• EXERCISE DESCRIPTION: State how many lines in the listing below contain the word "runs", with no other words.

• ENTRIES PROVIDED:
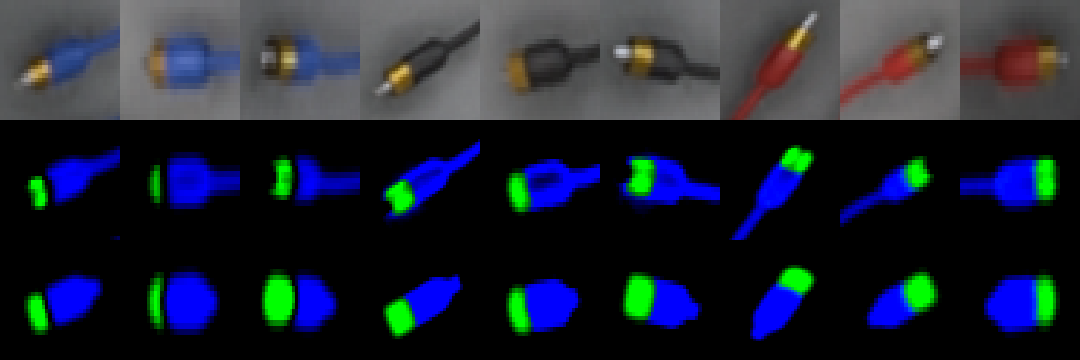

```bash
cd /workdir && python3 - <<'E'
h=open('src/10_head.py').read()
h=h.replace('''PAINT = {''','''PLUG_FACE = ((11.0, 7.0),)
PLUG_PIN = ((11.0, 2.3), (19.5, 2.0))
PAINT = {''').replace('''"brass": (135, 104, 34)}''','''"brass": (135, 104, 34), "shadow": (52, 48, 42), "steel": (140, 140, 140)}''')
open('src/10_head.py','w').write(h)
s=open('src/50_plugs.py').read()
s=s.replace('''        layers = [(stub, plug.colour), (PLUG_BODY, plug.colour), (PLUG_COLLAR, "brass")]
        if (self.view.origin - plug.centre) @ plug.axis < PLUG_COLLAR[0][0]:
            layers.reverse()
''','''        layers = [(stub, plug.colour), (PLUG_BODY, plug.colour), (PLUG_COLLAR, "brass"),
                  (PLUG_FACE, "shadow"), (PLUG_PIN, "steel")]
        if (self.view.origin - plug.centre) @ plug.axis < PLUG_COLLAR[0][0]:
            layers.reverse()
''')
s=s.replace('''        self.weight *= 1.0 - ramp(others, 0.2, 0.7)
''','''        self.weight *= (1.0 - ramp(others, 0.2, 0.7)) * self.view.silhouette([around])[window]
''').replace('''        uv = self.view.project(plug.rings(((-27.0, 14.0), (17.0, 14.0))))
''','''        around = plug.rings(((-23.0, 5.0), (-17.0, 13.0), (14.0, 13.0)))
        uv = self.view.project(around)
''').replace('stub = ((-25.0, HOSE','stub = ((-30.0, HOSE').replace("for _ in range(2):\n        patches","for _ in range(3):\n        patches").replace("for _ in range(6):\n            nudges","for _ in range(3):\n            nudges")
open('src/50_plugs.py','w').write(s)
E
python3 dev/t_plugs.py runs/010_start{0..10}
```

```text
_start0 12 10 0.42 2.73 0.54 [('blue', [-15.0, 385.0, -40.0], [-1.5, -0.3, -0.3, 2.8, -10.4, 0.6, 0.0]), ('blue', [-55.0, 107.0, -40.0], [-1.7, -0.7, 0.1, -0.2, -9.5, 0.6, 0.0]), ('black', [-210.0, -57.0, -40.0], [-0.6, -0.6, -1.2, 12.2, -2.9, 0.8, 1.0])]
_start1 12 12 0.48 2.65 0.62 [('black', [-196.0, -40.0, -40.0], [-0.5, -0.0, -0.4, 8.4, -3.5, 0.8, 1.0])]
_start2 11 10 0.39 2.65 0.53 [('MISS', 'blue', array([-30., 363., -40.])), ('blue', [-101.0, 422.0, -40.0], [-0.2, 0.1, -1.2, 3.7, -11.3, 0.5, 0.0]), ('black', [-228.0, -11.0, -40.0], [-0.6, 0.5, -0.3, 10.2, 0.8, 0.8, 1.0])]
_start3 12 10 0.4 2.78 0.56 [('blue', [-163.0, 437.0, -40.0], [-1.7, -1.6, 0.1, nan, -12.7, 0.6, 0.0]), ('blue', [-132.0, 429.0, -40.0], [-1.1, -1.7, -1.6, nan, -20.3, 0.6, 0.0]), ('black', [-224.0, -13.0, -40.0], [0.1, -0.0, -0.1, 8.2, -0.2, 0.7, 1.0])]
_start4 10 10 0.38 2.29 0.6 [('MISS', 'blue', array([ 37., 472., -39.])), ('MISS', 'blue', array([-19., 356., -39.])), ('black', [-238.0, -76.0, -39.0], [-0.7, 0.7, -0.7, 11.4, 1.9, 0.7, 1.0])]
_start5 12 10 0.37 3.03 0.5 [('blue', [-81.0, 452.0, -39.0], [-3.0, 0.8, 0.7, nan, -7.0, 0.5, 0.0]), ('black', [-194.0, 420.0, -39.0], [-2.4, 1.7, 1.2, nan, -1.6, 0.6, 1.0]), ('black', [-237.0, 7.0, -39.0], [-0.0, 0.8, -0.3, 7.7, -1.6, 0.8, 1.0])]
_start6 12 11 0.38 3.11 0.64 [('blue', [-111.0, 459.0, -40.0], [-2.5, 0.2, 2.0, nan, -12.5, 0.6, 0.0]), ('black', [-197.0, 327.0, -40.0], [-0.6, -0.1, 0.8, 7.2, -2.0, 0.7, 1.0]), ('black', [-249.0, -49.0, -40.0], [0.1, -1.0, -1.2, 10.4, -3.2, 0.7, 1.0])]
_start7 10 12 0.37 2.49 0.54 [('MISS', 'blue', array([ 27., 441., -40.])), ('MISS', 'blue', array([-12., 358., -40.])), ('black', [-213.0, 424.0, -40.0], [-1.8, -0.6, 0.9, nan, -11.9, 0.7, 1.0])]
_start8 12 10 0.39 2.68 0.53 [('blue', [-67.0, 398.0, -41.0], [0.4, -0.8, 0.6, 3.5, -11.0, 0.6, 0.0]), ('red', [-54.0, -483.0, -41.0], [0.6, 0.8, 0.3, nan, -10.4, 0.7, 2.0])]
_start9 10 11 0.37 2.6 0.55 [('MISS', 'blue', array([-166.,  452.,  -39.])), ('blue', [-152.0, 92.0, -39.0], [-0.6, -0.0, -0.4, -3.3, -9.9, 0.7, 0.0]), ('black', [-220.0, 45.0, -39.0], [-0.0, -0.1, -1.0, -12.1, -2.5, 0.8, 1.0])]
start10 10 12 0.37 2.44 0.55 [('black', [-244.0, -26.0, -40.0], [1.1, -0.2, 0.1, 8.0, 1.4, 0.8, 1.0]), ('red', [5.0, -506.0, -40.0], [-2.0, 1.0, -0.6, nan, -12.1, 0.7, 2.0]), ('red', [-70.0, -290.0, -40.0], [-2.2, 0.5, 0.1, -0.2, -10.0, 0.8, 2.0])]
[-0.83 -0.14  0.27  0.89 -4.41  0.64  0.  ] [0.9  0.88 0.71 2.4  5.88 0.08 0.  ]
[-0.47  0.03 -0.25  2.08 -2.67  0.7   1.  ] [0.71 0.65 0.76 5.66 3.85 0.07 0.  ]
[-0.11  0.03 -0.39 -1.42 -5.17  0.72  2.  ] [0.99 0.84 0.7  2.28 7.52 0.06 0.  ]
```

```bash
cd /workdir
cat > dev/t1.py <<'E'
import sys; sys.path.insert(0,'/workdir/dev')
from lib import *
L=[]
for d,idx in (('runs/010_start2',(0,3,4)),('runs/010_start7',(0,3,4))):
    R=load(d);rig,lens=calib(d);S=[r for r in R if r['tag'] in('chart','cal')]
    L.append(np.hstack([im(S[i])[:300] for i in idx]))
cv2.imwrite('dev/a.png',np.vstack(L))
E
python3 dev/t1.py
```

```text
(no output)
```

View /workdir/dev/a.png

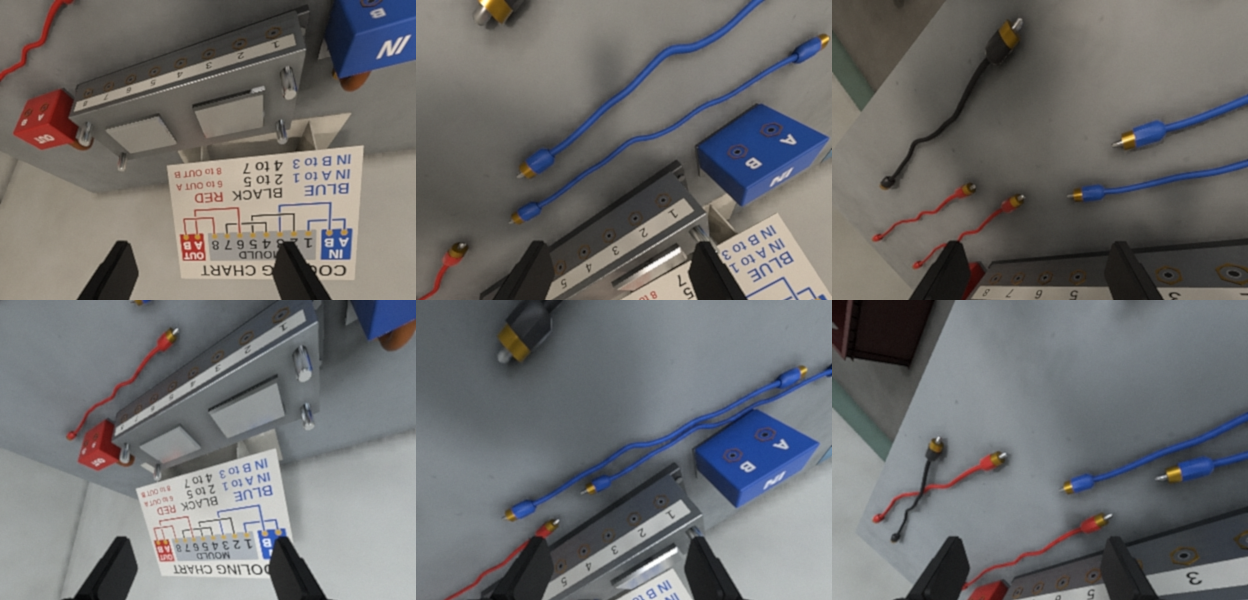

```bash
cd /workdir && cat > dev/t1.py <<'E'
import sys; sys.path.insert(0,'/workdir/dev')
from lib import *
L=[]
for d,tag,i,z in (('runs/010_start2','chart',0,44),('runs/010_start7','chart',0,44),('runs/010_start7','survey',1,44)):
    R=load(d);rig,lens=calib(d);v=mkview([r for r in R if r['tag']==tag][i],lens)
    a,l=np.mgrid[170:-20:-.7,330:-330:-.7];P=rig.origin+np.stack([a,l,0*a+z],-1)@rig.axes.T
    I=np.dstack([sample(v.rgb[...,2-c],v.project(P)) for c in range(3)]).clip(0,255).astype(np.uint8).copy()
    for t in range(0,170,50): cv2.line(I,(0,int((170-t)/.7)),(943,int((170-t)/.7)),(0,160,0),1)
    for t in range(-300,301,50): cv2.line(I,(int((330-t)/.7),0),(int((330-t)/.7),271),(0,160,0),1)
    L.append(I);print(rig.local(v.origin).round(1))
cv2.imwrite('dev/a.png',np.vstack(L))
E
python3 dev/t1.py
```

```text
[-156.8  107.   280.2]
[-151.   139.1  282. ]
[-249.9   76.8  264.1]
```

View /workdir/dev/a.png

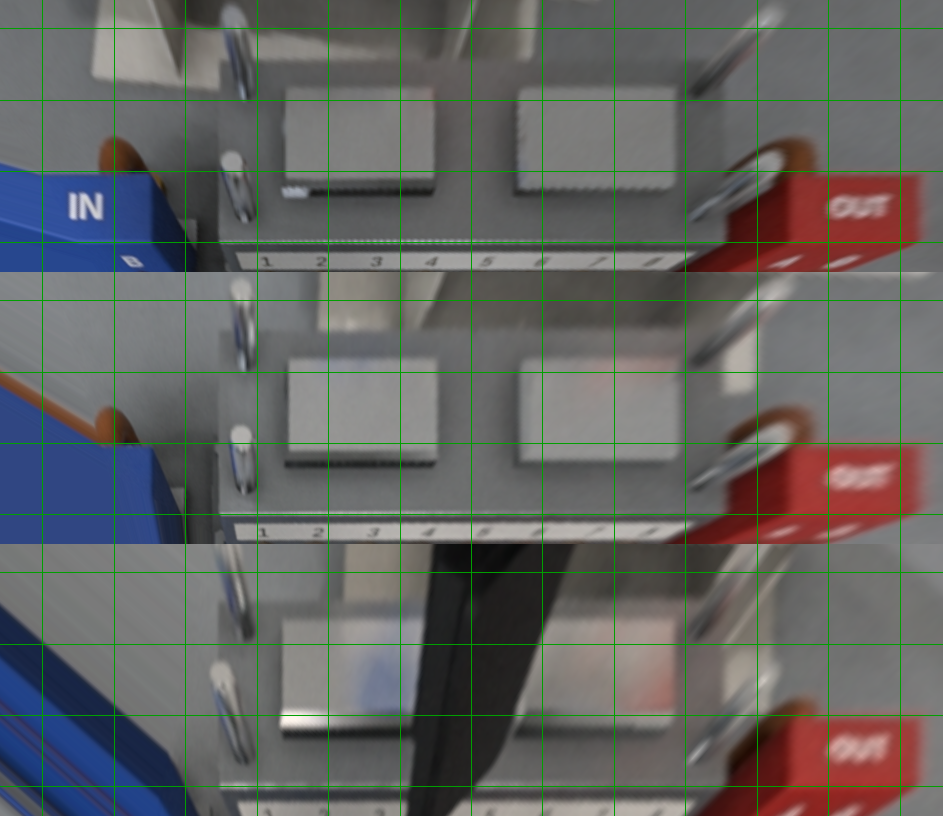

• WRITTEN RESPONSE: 3